Paris, France --- (METERING.COM) --- May 18, 2012 - Electric vehicles (EVs) are popping up on streets around the world, as different cities promote the vehicles in a variety of ways, a new review by the International Energy Agency (IEA) has found.
Urban programs are seen as critical by the IEA for reaching the target of 20 million EVs worldwide by 2020, in order to increase energy security and reduce CO2 emissions.
The IEA’s EV City Casebook: A Look at the Global Electric Vehicle Movement reviews EV activity in 16 cities/regions in nine countries – Amsterdam, Brabanstadt, Rotterdam, Barcelona, Berlin, Hamburg, Helsinki, Stockholm, Northeast England, Goto Islands (Nagasaki), Kanagawa, Shanghai, Los Angeles, New York, Portland and the Research Triangle, NC in U.S.A.
Together these cities and regions account for about 30 percent of the early global EV market.
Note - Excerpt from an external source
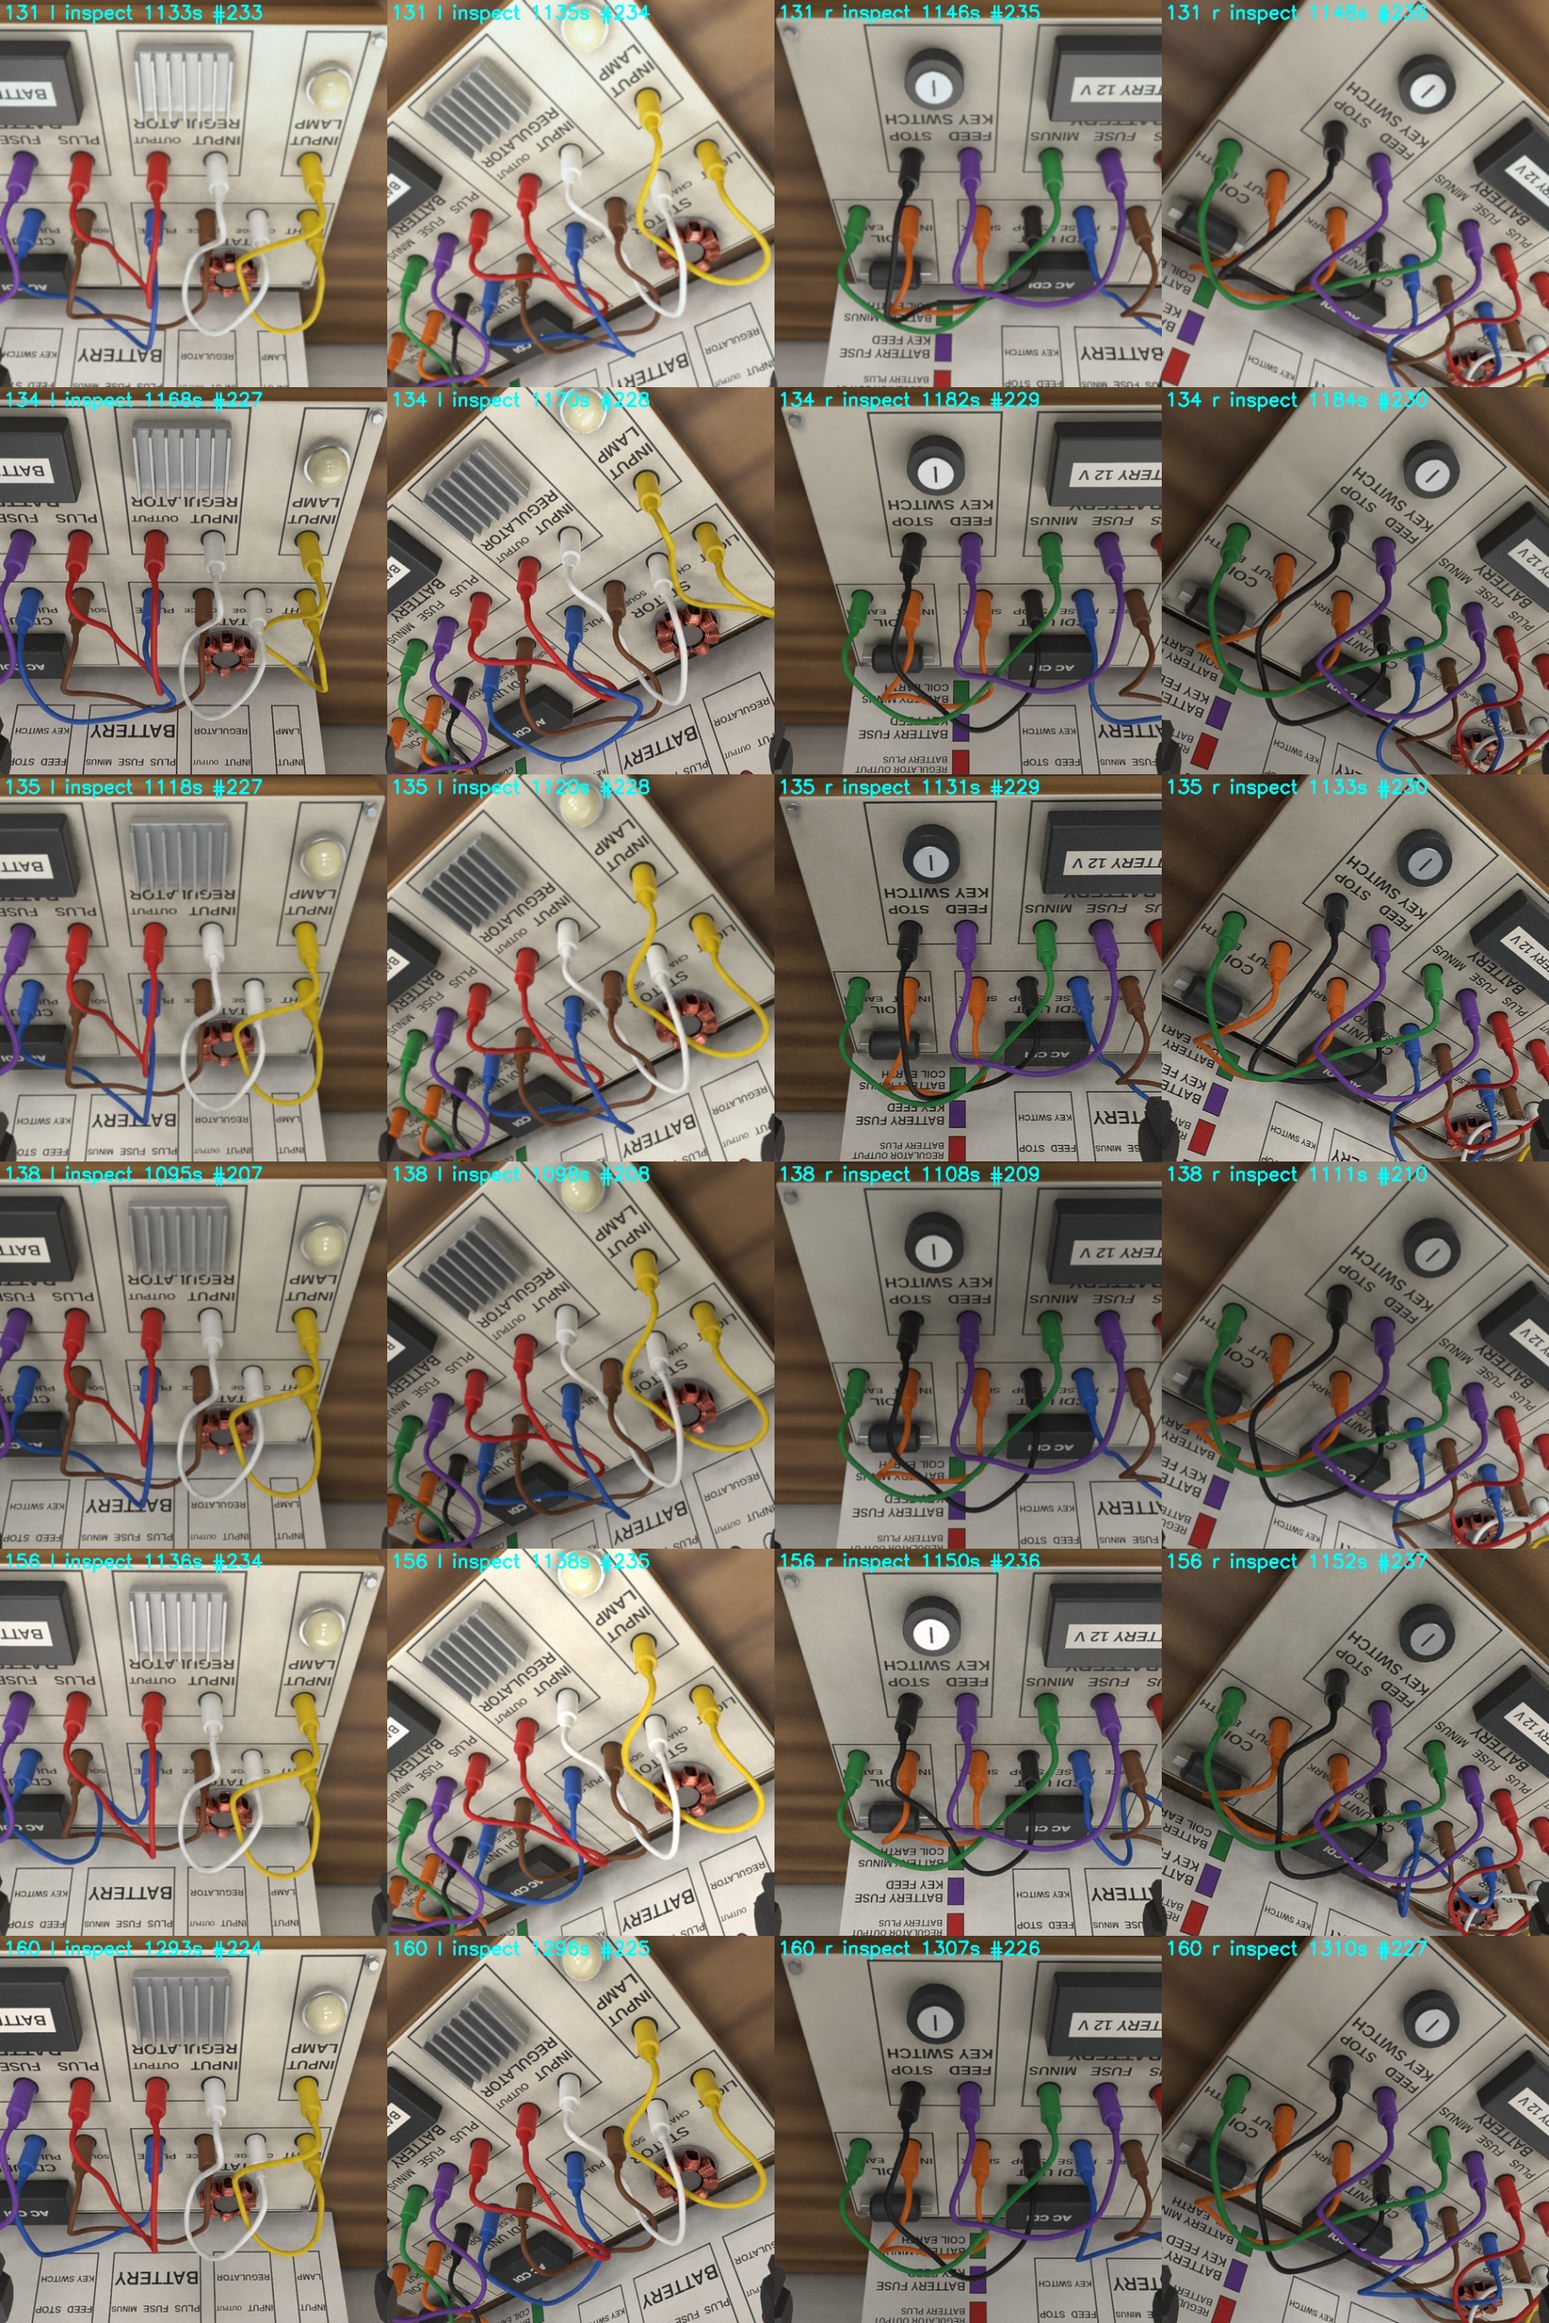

Each of them have put in programs and targets, but their approaches range broadly, with different cities offering just some or many options. These include providing EVs for mass transit or taxis, offering short rent individual cars, and using technology to create information traffic systems. Many cities are buying and using EVs for municipal fleets, and some provide special road lanes. Some programs subsidize vehicle purchases directly while others offer incentives for use, like discounted parking or tolls. Many facilitate recharging through financial assistance or stations or both. Many of the infrastructural benefits are made prominent, to encourage use.
“Whether motivated by job creation, consumer demand, improved mobility, or benefits to air quality and the environment – any city of any size and population mix can begin EV deployment using the lessons learned (from these cities),” commented Tali Trigg, energy analyst with the IEA.